14 jun. 2018

Opinión de Tigres de Cristal de Toni Hill

A finales de los setenta, Víctor Yagüe y Juanpe Zamora fueron algo más que simples compañeros de clase. Su amistad, llena de confidencias y juegos, de alegrías y miedos, rebasó las paredes del aula y se extendió por las conflictivas calles de la Ciudad Satélite. Hasta el 15 de diciembre de 1978. Hasta el día en que un suceso trágico sacudió la conciencia de los vecinos. Hasta el momento en que los chicos se vieron obligados a escoger entre la lealtad y la salvación. Treinta y siete años después, ambos vuelven a encontrarse en ese mismo escenario. Sus vidas han corrido suertes opuestas. Juanpe es un hombre a la deriva, sin futuro y con un presente turbio; Víctor, en cambio, puede considerarse un triunfador. Quizá por eso se siente extrañamente en deuda con su viejo amigo y decide enfrentarse a los claroscuros de un caso cerrado que, sin embargo, sigue envuelto de inquietantes preguntas que nadie quiere responder. Pero lo que Víctor y Juanpe ignoran es que alguien, en la sombra, está escribiendo la historia de ese crimen. Un relato revelador que, tal vez, ninguno de los dos debería leer.
Tigres de Cristal podría ser la historia de nuestra adolescencia, la historia de nuestras familias y en algunas partes de la narración te podrás sentir identificado/a y en otras podrás pensar ¿Pero existían padres/madres así?
En esta nueva novela de Toni Hill tenemos dos historias con un nexo común el pasado y ese pasado del que apenas se habla, apenas se pregunta es lo que desencadenará el presente.
Pero algo que me ha llamado la atención de esta novela es como los chicos/hombres en la historia del pasado tienen más protagonismo que unas mujeres silenciosas, de las que se saben pocas cosas, de las que se habla pero ellas no tienen apenas voz, para encontrarnos en la historia presente como esas mujeres toman protagonismo y su voz es alta y clara y en los momentos decisivos de la novela toman las riendas del asunto y las decisiones que toman son importantes para saber la verdad oculta durante 
muchos años.

Es fascinante como Toni Hill nos sumerge en Ciudad Satélite a finales de los años setenta y como lo vuelve a hacer pasados muchos años más pero con la sensación de que nada ha cambiado pero todo sigue siendo igual.
La coincidencia o el destino es otro personaje que en apariencia no tiene protagonismo no obstante en todo lo que ocurre desde que comienza esta novela hasta el final es un elemento importante y decisivo para que todo se alinee.
Un libro dentro de otro libro, es decir: tenemos la historia o trama principal que es importante no perder de vista porque lo que ocurrió hace mucho tiempo todavía tiene repercusión años después, pero el que nos la narra es un desconocido, a veces piensas que es un personaje, luego piensas que es otro hasta que se descubre la verdad y me parece magnifico el doble juego que ha mantenido el escritor con el lector.

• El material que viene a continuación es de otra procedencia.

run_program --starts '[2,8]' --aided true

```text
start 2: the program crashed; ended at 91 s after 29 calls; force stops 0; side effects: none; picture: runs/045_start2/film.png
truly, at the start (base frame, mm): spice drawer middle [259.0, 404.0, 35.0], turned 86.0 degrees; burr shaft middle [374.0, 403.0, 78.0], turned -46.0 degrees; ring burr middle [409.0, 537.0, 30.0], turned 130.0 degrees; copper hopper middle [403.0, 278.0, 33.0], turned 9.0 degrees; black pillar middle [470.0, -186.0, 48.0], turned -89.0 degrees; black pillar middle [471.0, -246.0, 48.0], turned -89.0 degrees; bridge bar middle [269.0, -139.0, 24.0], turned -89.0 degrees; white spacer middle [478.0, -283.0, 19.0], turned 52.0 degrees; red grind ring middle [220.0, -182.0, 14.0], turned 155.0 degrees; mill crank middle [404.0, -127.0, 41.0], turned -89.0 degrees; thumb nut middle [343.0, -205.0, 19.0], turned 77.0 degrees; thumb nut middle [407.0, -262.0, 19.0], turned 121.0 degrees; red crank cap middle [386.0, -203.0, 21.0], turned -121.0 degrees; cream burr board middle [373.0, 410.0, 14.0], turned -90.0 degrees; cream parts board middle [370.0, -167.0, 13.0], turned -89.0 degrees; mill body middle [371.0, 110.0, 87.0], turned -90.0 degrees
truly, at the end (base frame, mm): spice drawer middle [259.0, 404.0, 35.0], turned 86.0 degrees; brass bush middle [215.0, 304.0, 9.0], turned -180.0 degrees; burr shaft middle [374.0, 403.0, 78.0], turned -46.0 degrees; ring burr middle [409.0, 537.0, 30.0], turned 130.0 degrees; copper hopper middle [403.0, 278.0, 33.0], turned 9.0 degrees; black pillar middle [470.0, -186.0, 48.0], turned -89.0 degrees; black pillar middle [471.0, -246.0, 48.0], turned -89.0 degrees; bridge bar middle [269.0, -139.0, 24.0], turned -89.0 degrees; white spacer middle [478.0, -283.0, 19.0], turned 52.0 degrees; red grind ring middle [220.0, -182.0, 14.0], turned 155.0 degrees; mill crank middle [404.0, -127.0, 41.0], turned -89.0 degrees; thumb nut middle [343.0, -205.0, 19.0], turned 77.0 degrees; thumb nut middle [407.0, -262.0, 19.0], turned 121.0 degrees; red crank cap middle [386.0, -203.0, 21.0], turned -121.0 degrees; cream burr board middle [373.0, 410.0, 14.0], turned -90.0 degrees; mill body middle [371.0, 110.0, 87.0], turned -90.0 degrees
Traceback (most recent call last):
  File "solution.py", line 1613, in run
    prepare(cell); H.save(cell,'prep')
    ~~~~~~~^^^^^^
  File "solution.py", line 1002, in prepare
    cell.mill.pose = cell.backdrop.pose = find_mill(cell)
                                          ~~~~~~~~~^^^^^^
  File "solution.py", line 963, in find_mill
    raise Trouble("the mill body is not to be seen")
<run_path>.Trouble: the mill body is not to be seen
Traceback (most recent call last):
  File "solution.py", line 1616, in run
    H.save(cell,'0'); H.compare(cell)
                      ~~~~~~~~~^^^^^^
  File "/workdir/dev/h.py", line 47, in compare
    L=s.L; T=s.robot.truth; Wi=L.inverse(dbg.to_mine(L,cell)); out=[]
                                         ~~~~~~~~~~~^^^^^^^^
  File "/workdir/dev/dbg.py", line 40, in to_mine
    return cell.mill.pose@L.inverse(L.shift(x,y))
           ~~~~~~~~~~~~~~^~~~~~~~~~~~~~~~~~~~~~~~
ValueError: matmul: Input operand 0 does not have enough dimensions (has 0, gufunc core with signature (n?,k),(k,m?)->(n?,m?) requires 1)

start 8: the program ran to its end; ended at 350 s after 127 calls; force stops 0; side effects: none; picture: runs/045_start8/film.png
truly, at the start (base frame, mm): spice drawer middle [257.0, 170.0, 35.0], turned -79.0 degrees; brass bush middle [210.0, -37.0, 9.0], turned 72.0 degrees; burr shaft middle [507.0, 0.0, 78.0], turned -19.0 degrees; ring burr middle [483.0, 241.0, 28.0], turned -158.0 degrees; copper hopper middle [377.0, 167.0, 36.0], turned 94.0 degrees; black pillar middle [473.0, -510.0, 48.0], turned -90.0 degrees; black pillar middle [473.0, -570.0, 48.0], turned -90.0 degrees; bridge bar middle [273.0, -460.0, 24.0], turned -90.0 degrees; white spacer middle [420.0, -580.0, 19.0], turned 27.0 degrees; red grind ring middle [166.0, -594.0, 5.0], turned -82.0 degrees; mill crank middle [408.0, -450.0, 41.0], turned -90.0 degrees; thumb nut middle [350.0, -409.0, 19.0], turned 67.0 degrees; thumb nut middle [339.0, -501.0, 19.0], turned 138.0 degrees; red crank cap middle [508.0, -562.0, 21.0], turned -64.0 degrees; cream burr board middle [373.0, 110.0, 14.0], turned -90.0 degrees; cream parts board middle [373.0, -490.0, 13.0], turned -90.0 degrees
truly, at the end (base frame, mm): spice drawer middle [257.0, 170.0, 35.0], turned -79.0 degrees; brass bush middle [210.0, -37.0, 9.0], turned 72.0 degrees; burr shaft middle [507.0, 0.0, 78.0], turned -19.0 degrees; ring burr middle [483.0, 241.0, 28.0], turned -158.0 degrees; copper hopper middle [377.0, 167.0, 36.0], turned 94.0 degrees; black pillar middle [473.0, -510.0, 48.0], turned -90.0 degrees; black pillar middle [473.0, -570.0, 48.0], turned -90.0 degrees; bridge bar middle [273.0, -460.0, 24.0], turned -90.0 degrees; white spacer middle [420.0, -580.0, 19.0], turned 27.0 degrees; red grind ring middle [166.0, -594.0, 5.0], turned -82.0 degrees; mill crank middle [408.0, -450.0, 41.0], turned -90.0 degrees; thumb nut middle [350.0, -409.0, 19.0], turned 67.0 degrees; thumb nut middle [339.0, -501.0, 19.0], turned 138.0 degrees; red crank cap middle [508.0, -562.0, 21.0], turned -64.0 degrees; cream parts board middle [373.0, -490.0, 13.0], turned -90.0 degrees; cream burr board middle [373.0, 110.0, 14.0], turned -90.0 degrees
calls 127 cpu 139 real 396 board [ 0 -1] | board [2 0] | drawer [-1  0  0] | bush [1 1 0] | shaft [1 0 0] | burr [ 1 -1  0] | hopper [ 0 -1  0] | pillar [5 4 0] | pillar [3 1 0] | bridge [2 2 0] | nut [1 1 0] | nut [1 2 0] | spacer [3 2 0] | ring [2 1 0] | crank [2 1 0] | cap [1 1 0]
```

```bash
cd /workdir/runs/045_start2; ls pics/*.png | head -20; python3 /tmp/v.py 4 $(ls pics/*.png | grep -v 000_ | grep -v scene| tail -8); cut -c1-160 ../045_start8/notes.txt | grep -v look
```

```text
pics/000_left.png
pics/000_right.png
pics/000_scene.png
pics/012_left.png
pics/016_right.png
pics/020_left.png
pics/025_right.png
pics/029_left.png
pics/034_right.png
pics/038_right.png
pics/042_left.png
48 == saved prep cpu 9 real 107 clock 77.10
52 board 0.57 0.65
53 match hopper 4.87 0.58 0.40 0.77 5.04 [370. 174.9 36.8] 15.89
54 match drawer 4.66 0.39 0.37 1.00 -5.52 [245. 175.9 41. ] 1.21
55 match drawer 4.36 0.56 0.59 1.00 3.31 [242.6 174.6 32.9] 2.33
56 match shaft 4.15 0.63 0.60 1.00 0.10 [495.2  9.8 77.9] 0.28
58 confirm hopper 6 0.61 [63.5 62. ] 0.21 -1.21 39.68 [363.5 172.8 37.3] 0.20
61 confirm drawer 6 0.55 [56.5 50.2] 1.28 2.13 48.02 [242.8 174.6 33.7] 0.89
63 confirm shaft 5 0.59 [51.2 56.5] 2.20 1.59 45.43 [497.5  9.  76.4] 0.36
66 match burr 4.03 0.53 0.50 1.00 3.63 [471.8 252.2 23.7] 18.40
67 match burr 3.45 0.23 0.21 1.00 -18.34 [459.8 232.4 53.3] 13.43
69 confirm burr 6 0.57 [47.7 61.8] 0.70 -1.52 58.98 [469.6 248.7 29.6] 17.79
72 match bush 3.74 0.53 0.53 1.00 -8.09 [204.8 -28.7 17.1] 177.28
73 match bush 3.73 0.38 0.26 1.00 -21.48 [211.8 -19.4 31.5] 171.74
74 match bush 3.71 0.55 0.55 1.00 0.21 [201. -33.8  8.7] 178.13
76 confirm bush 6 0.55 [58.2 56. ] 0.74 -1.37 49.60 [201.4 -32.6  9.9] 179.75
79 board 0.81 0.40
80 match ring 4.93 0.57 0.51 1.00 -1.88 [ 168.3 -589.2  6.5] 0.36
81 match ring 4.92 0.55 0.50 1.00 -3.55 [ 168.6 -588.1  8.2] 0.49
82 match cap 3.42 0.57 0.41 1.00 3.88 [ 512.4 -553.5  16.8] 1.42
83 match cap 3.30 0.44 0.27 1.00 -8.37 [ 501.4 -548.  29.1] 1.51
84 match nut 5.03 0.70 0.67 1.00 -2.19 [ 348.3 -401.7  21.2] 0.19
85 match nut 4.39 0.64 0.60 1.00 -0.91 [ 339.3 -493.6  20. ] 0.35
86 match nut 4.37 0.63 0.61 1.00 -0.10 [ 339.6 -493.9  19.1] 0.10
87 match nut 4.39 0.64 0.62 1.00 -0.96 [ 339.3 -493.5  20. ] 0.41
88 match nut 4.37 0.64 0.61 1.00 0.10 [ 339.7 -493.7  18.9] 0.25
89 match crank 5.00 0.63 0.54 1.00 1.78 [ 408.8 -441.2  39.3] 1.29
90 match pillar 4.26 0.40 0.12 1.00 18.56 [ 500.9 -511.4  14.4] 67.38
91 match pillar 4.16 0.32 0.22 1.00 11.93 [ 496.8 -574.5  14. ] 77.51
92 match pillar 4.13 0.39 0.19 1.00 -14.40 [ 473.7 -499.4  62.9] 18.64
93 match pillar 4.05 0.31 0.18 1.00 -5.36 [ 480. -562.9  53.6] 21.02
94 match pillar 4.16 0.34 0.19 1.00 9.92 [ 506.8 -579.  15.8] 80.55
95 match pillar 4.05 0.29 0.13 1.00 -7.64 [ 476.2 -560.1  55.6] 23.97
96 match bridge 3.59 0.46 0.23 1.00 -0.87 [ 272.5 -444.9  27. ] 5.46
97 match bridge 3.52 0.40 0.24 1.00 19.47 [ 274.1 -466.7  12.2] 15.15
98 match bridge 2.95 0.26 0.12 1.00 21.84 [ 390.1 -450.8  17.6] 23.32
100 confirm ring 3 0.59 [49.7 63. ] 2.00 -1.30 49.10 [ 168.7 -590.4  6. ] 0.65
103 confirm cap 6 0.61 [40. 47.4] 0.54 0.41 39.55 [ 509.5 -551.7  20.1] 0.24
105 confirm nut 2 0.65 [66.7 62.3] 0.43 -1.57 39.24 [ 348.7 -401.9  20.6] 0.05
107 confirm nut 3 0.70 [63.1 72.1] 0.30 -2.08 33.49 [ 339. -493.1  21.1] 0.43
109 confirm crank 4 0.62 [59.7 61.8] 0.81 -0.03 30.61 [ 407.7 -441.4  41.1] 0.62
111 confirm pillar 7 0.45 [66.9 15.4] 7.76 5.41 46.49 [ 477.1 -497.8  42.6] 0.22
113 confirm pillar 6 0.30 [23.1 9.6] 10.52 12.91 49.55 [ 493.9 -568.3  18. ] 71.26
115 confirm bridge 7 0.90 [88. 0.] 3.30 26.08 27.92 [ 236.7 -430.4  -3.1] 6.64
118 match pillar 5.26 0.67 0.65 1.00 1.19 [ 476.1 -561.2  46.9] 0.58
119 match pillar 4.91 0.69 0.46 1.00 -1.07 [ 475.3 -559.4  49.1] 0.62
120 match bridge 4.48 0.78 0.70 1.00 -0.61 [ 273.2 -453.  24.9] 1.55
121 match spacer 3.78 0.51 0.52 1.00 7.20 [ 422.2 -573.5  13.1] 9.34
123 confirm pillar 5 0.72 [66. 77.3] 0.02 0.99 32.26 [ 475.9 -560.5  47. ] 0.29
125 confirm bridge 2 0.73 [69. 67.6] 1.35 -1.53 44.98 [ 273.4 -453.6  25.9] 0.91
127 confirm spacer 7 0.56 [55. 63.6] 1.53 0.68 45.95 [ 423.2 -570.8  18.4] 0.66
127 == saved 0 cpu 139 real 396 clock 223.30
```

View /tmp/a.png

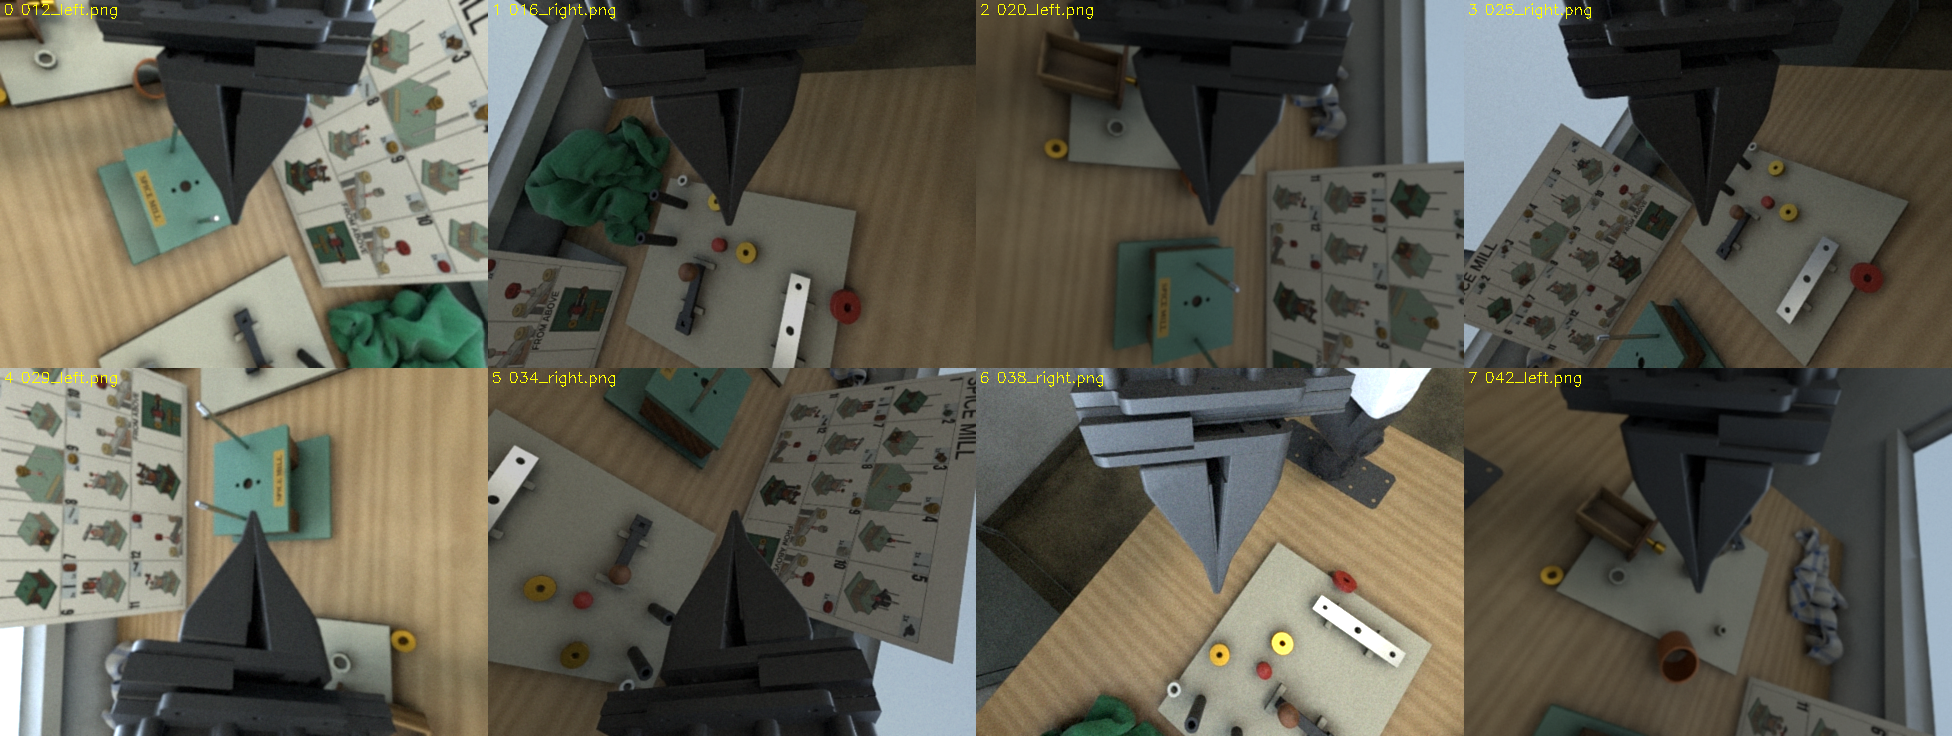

En Tigres de Cristal las palabras como lealtad, amistad...adquieren un matiz distinto que en otras novelas y más importante, unas palabras que en apariencia significan mucho pero son pocas personas las que las llevan como Juanpe "grabadas".
A veces los temas espinosos quedan en un segundo plano para dar paso a la toma de decisiones en frío o caliente que harán las delicias de todos los que se acercan a esta novela, porque a veces no sabes que pasará a continuación y otras veces te lo cuentan.
Dos épocas distintas pero el mismo colegio que es escenario mudo de demasiadas cosas.
Esta novela es una novela de personajes más que de escenarios aunque estos tienen una importancia enorme, pero los que forman parte de este Tigres de Cristal tienen más que decir que los muros silenciosos que si alguna vez hablasen...
Me ha dejado perpleja que el autor empiece y termine el libro como si cerrase un círculo y el lector está tan anonadado/a que se fija en cosas o detalles que serán importantes pero no tanto como otros que parecen secundarios.
Cuando un libro me gusta mucho ya sabéis que me enrollo como las persianas, así que otro libro que deberéis leer porque Toni Hill nos trae una novela para recordar.